Scott Ahlsmith, CTC
My MPA vasculitis diagnosis arrived on August 12, 2018, after treating “sinus infections,” “bronchial pneumonia,” and “heart failure,” with a variety of ineffective prescriptions for more than five years.
On August 10, 2018, St. Joseph’s Medical Center admitted me through their Emergency Department with renal failure, severe fatigue, neuropathy, 16 kg weight loss, and pulmonary hemorrhaging. I overheard one of the doctors say, “the next eight hours will determine his survival.”
That was a sobering thought, but I received a hefty dose of the stubborn gene from my father and told the admitting doctor, “We’ll see about that!”
A team of very bright and energetic medical experts met me in the ICU. They went to work immediately connecting a kidney dialysis machine, administering many blood transfusions, and attaching me to something called a therapeutic plasma exchange (TPE) machine.
Each doctor independently triaged my symptoms, conferred with colleagues, rechecked their assumptions, and within 48-hours, I was still alive, and the group concluded my “sinus infection” was something called Microscopic Polyangiitis (MPA) Vasculitis. I couldn’t pronounce “it” but was grateful “it” had a name.
The nephrologist took the lead and told me the disease was rare, and none of the doctors on the team had previously treated it. But they had all read about it in their medical school textbooks. My response, although slightly incoherent, was, “OK, let’s start fighting this critter and get your approach published in the New England Journal of Medicine!” I believe that comment endeared me to them because all of them are still caring for me.
Rituximab is my new cocktail of choice. It attaches the CD20 antigen on normal and malignant B-cells. My body’s natural immune system tracks down and kills the B-cells marked with this antigen. New cells produced in the bone marrow do not have the CD20 antigen tattoo, which allows healthy B-cells to replace the ones lost in battle. Kudos to Biogen Idec and Genentech. This drug rocks!
MPA vasculitis, in non-medical terms, involves a blood protein getting confused and mistakenly seeing healthy capillaries as infected. In other words, my immune system is perplexed—”healthy” looks “sick,” and “sick” looks “healthy.” Since the lungs, sinuses, nerve endings, heart, and kidneys contain billions of capillaries, MPA vasculitis can shut-down the human body.

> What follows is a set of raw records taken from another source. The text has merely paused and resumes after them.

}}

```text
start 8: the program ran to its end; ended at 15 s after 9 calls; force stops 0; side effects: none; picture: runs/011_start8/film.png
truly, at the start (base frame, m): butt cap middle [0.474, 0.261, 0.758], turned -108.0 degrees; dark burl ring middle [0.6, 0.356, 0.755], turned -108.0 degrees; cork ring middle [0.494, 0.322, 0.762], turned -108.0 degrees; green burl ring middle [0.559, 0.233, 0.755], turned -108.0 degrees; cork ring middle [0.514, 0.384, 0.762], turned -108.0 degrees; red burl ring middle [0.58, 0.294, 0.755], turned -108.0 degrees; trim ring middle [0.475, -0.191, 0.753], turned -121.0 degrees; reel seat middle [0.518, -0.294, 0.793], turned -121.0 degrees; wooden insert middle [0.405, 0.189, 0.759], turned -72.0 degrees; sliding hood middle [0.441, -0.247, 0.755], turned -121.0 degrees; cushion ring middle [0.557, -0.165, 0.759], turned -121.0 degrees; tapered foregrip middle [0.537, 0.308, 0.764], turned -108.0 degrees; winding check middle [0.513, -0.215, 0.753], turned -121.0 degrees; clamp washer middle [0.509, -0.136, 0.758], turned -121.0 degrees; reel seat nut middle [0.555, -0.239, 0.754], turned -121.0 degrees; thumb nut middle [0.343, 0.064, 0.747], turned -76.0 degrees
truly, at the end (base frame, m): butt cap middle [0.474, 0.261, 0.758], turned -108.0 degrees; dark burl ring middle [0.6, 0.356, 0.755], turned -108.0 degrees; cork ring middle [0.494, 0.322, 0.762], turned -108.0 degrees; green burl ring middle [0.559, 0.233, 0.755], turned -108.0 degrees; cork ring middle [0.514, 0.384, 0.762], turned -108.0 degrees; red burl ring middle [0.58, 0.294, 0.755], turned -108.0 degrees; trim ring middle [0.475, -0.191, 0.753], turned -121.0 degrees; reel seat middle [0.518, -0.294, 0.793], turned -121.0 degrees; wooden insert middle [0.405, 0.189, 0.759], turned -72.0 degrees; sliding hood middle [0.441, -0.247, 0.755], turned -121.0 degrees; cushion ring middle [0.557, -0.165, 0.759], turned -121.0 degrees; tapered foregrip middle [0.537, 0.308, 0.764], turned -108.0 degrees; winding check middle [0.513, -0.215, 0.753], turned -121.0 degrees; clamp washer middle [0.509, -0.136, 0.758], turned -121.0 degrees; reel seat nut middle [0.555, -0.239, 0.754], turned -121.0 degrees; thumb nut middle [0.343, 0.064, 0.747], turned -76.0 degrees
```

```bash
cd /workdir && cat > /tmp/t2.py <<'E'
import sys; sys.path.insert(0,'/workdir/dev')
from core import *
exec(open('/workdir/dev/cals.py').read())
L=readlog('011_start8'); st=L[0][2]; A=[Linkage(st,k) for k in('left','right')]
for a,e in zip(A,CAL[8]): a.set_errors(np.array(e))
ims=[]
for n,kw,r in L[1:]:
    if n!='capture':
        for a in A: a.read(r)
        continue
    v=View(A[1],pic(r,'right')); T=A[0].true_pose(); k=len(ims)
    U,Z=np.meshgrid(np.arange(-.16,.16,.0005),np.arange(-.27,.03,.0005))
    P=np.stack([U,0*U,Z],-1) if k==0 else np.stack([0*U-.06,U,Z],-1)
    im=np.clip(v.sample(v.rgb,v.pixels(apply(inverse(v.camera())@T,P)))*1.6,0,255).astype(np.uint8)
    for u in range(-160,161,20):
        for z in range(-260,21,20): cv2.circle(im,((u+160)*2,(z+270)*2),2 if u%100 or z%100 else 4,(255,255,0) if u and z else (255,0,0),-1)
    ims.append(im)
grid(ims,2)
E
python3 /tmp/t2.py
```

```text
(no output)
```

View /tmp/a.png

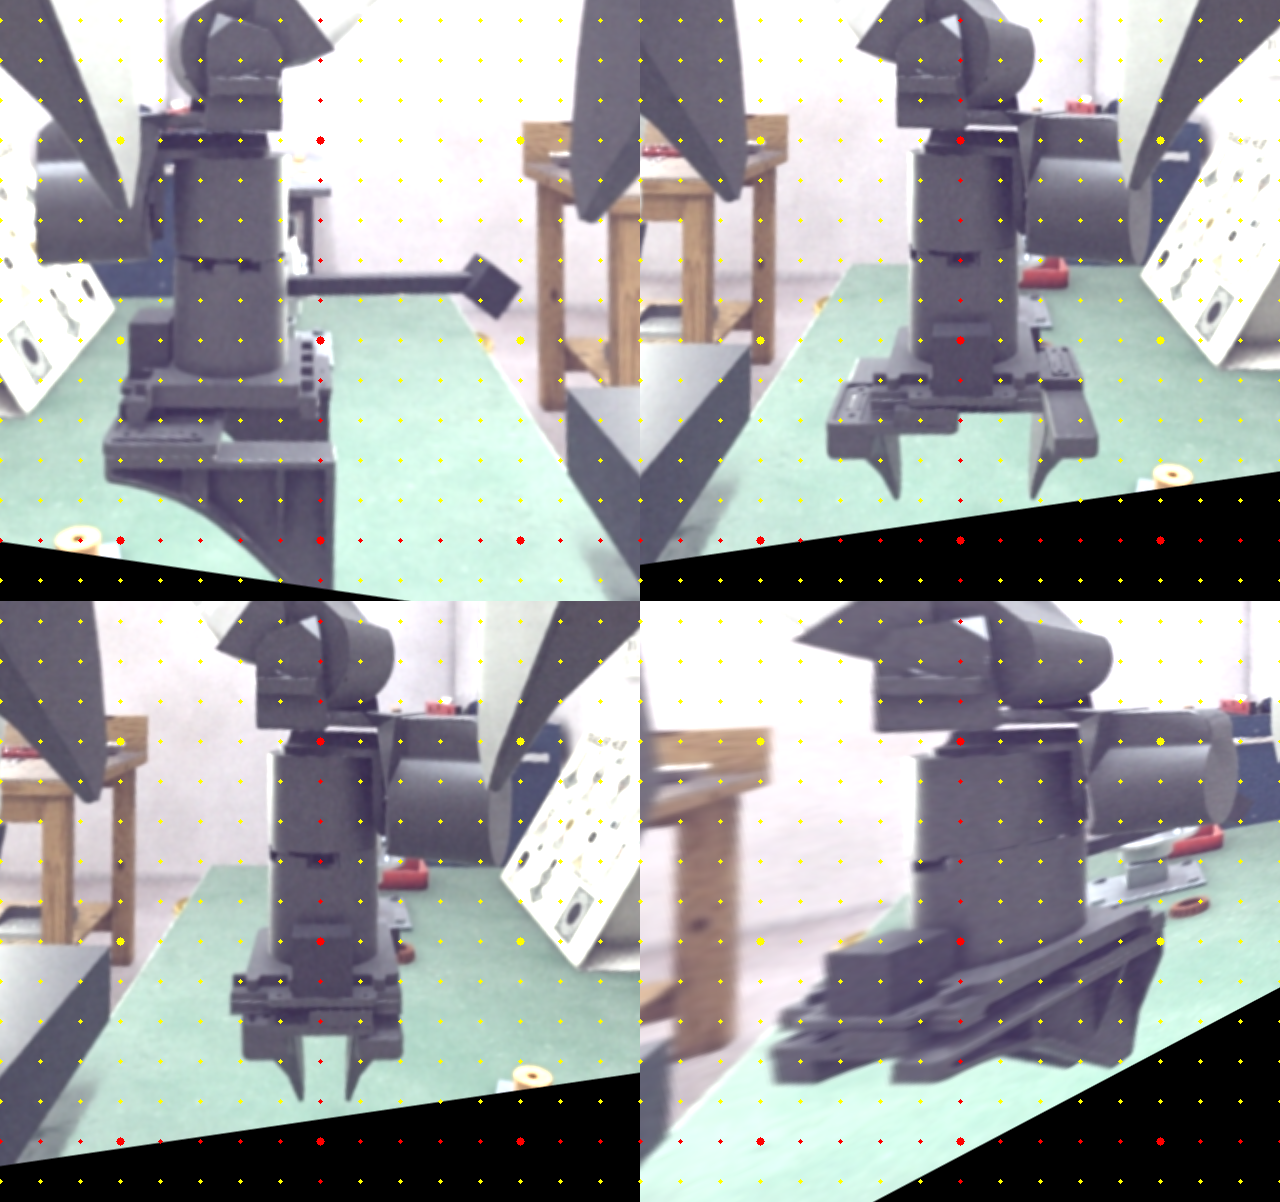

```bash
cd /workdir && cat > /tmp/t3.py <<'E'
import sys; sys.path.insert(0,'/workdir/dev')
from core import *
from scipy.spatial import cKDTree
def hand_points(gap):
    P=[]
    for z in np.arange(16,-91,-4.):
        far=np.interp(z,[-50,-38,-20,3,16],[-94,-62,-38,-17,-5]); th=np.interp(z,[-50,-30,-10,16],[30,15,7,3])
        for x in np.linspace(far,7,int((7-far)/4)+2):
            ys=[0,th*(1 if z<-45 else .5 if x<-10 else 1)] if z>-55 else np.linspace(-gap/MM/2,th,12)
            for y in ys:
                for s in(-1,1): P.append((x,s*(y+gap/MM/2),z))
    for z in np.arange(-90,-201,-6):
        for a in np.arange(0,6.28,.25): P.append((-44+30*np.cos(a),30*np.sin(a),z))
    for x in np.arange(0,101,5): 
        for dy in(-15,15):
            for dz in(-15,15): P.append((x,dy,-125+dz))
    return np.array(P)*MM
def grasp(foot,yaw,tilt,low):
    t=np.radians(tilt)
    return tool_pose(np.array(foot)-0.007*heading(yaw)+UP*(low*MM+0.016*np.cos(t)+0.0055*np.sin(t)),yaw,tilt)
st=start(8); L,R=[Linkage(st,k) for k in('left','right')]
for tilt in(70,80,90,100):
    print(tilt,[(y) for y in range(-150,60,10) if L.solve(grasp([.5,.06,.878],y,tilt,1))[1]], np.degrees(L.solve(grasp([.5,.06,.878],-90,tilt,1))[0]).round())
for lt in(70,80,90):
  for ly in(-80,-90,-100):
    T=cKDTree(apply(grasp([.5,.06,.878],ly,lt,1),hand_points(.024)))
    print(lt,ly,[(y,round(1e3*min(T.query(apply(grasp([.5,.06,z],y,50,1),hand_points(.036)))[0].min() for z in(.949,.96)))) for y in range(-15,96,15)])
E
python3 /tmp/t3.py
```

I’m still on dialysis but was able to reduce that to twice a week at the beginning of 2020. Every day, I visualize oxygen flowing through my lungs to my heart, which pumps massive amounts of oxygen-rich healing blood to my kidneys.
I also engage with CAM — complementary and alternative medicine, including meditation, visualization, massage, acupuncture, yoga, diet, exercise, and a glass-half-full attitude.
I believe living with a chronic disease should be more than a binary “sick or healthy” choice.
We can be both. This website supports those who have achieved this balance and those who wish to.
Be Healthy — Be Strong,
Scott

Scott I appreciate the hope you are offering to so many in need. Important message. So true!